I ordered, and received, the MK3b Heatbed to upgrade the Geeetech.
This is a MUST HAVE upgrade really! The Mk2 that it comes with is too flexible and WARPS under heating!

Seeing the MK3b has the 3mm Alloy Plate bonded onto the heat pad, it means you have a very good, solid, flat surface pretty well assured. This means you can align it t be dead flat by mounting it with FIXED corner points - not springs like the stock Geeetech MK2 heatbed uses.
On my Printrite DIY printer once I aligned it all with spacers etc, to be dead flat at all four corners, I have never had to do any alignments of the printhead to bed spacing again! That is what you WANT a 3D printer top be like! Reliably aligned and accurate 'FOREVER' !! Just print.... and print... and print... no need to check and adjust again!
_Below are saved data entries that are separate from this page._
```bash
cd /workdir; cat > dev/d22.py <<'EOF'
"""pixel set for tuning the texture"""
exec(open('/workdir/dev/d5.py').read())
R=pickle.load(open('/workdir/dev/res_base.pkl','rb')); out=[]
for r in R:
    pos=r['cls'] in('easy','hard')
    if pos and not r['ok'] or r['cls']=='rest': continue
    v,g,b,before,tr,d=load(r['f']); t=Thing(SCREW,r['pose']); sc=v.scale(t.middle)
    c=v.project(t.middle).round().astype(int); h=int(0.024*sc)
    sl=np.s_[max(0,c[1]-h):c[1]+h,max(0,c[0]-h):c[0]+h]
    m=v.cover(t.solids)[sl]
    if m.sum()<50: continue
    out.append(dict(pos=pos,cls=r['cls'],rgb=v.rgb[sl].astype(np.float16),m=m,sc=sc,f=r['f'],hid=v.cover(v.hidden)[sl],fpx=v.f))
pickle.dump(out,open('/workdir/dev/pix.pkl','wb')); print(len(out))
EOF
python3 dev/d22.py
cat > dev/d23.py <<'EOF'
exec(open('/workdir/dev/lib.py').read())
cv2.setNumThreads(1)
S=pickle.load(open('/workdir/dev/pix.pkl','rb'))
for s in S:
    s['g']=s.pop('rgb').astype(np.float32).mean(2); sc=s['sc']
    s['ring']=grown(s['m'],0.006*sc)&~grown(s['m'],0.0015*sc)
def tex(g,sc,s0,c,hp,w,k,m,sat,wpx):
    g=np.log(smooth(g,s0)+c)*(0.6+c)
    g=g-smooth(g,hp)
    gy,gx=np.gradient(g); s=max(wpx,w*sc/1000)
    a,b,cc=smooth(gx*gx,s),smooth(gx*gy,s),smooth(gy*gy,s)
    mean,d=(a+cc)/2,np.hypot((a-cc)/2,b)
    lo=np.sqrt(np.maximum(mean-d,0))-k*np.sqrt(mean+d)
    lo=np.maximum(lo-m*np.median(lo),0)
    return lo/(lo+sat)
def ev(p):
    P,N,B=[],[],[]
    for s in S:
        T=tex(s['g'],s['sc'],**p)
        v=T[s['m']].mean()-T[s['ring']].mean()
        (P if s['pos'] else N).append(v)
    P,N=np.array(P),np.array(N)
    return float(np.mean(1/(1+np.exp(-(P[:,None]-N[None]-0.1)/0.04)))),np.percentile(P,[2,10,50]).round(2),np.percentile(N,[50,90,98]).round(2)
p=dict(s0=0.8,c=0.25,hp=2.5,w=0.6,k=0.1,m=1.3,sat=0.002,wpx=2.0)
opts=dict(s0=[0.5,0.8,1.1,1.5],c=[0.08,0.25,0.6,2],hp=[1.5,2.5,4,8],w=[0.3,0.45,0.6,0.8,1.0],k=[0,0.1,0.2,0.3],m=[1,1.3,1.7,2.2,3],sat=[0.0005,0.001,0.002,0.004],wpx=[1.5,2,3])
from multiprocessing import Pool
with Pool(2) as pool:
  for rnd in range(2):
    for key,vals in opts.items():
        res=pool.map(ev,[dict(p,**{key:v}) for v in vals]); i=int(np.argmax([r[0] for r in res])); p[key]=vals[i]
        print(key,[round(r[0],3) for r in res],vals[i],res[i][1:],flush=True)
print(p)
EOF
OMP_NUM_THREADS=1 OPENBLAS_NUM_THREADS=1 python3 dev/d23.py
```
The 3mm Alloy also holds heat extremely well... too well? But it means printed object stick extremely well to the glass plate you use on top of it. The print objects just come totally loose once the glass is cooled down, and not before! So once again... it is how you WANT a 3D printer to be!
You want every possibly thing RELIABLE and 'automatic'... no user fiddling to fix errors/problems!

This brings the Geeetech pretty well up to the same great end result as the Printrite DIY printer - I mean mine, with its mods - not a stock version!

Last edited by PeterVRC; Jul 16, 2016 at 05:29 AM.